第16話 三大騎士


「アレクサンダー……」


 ボソッとつぶやくと、驚いた表情をしてこちらを向く。


「俺のことを知っていたのか」


 アレクサンダーのことを知らない人はほとんどいないだろう。なんせ、この人は世界で政治や権力に左右されない唯一無二の存在、三大騎士なのだから。


 三大騎士とは、世界で最も優れた剣術を扱う人たち三人を指す。それ以外にも三大魔法師も存在している。


 三大魔法師も三大騎士同様のような存在。


(なんでこんなところに……)


 意識が朦朧としながらもアレクサンダーさんのことを見ていると、後ろから人やがってきて、万能薬を飲まされる。


 そして、俺がはっきりとあたりをみえるようになると、そこには涙目のアリスとエミがこちらを見ていた。


「ダイラル、大丈夫?」

「あ、あぁ」

「よかったぁ……」


 安堵したような表情をする二人。


「なんでアレクサンダーさんがここに?」


 どの国にも属さない存在。そんな人がなぜこんな場所に。


「それは、私が呼んだの……」

「エミが?」


 呆然としながらエミの事を見る。


「幼少期のころ、私に剣術を教えてくれたのはアレクサンダー先生。エルフ国を出る前、パパに頼んだんだ」

「そ、そうなんだ」


(そんな設定があったなんて……)


 俺がアレクサンダーさんの方を向くと、笑みを浮かべながら言った。


「本当によく時間を稼いでくれた。君のおかげでこの国は救われるよ」


 その言葉に俺が首をかしげる。


「今から俺の戦いを見ていなさい。君には見てもらう価値がある」


 そういって、魔人とアレクサンダーさんの戦闘が始まった。


 まず初めに魔人が魔法を放った。すると、難なく避けながら魔人の片腕に切りかかる。だが、切りかかった方向とは逆の腕が切り落ちた。


(何が起こったんだ?)


 無意識に立ってしまいながら、アレクサンダーさんと魔人の戦闘を見る。


 すると、徐々に理解し始める。


 魔人の攻撃に対しては、相手の視線や魔素の乱れによって位置を把握し、瞬時に避けている。そして、攻撃をするときは、何度も細かいフェイントを入れていた。


(次元が違う……)


 それに、この人は俺たちにわかるよう戦っている。なら、全力を出したらどうなってしまうんだ。


 そう考えたとき、俺は背筋がゾッとしてしまった。


 すると、魔人が暴走し始める。


「自爆か、何とも馬鹿なことを」


 アレクサンダーさんはそう呟いた。そして、次の瞬間、何が起きたのかわからずに魔人の体が切り刻まれて地面に落ちた。


(すごい……)


 俺にあれができるのか。そう考えたとき、どれだけアレクサンダーさんと俺の実力が遠いのかを実感する。

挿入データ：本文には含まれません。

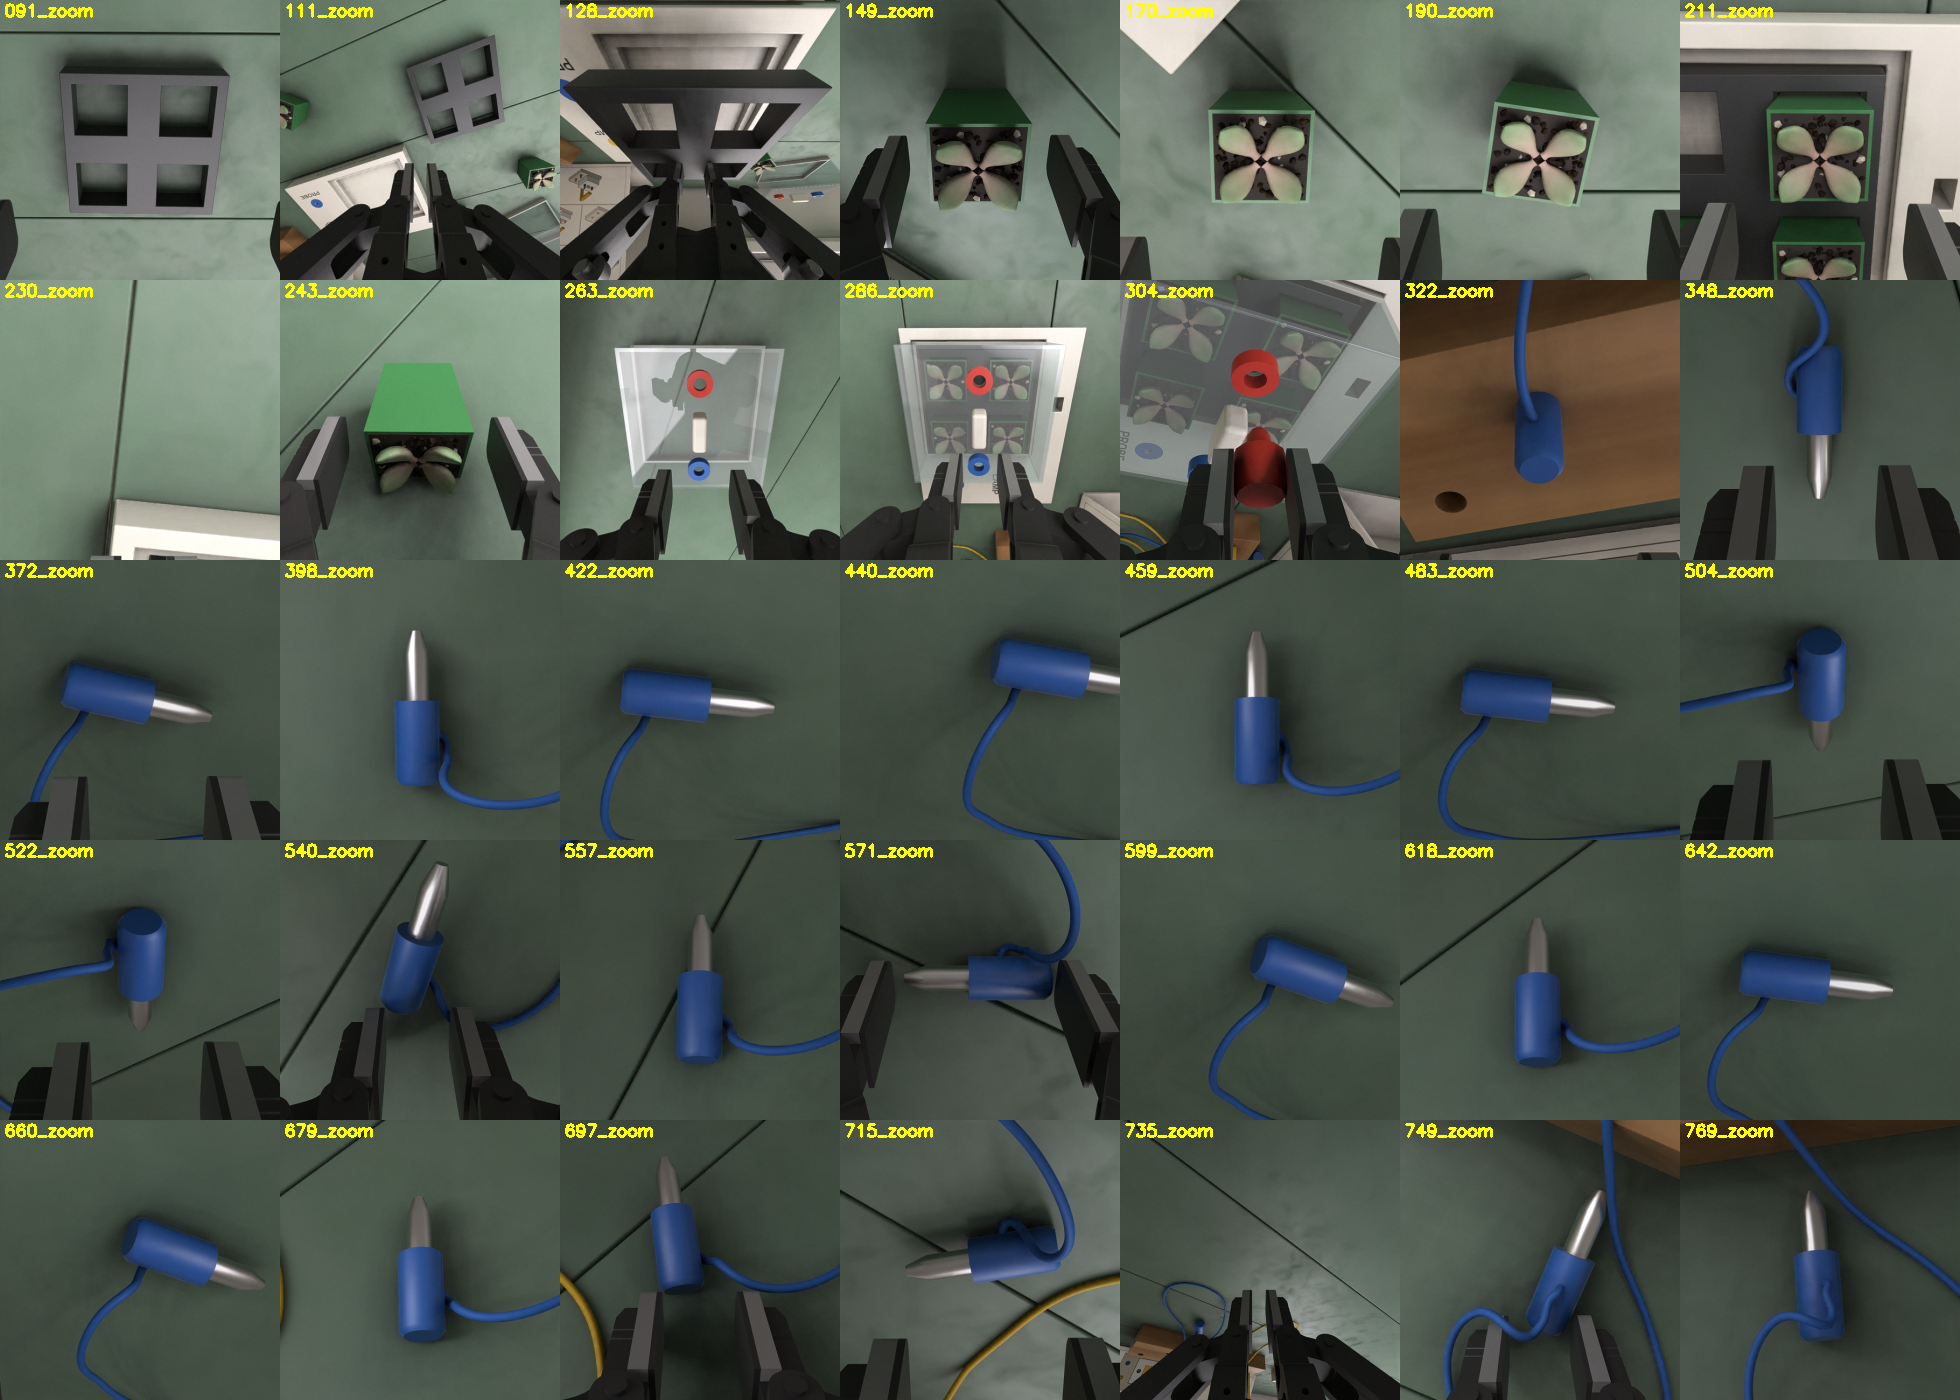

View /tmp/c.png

 そして、アレクサンダーさんは後始末をするといって、この場を後にした。


「アリス、エミ本当にありがとう」

「ううん。私の方こそありがと」

「え?」

「守ってくれたんだもんね」

「……」


 温かい目で俺のことを見てくる二人。


「一旦、パパのところへ戻っか」

「あぁ」


 そして、俺達はバルドさんの元へと戻っていった。



 無事であった屋敷で休息を取り、現状を把握する。そこから、各自できることを行い始め、数日が経って行った。


 ライドの件については、秘密事項が多く、上層部のなかでも一部の人材しか知ることができない状況だった。


 そのため、バルドさんからの報告があるまで聞くことができなかった。


 ちなみに、俺の実家はあの一件を聞いた瞬間、近隣国に逃げ出し、現状もこの国にはいない。

 

 そして、一通り区切りがついたタイミングで、アレクサンダーさんが俺の元へ来る。


「俺はここを立つが、君はもっと強くなる。だから、俺の力を見せた。この意味が分かるよな?」

「はい」


 この前のあれを参考にしろということ。そして、あれを超えろということだ。


「楽しみにしているさ。後はエミ様のことを頼んだよ」

「はい」


 アレクサンダーさんは手を振りながらこの場を去っていった。そして、俺が屋敷に戻り、夕食を取り始める。すると、バルドさんが言う。


「ダイラルくん、アリスと婚約者にならないかい?」

「は?」


 俺を含めた全員が驚きを隠しきれなかった。その時、アリス顔を真っ赤にし、エミは呆然とした表情をしていた。